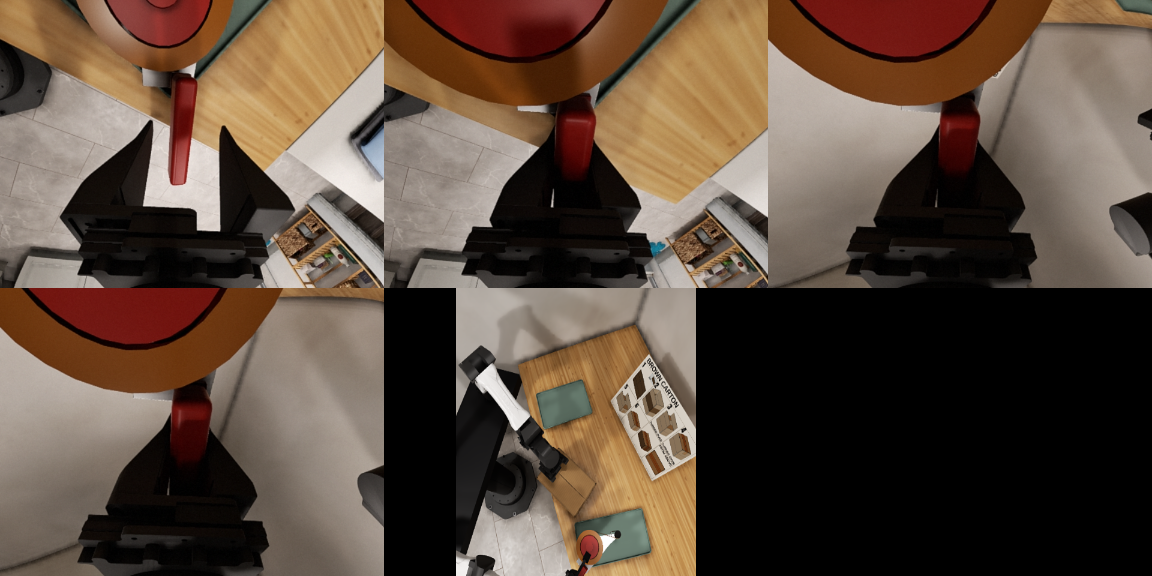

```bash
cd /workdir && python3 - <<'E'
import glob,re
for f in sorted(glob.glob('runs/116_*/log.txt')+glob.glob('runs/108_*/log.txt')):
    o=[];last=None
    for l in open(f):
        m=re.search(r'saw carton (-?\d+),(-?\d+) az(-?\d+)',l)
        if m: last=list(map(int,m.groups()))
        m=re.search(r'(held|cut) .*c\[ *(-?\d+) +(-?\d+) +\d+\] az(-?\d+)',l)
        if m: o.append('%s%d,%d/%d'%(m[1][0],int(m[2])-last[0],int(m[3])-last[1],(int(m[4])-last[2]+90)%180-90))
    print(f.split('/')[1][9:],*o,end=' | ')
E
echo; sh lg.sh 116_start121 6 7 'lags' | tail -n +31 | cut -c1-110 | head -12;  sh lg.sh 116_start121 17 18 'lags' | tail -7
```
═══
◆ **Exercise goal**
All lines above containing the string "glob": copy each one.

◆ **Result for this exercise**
import glob,re
for f in sorted(glob.glob('runs/116_*/log.txt')+glob.glob('runs/108_*/log.txt')):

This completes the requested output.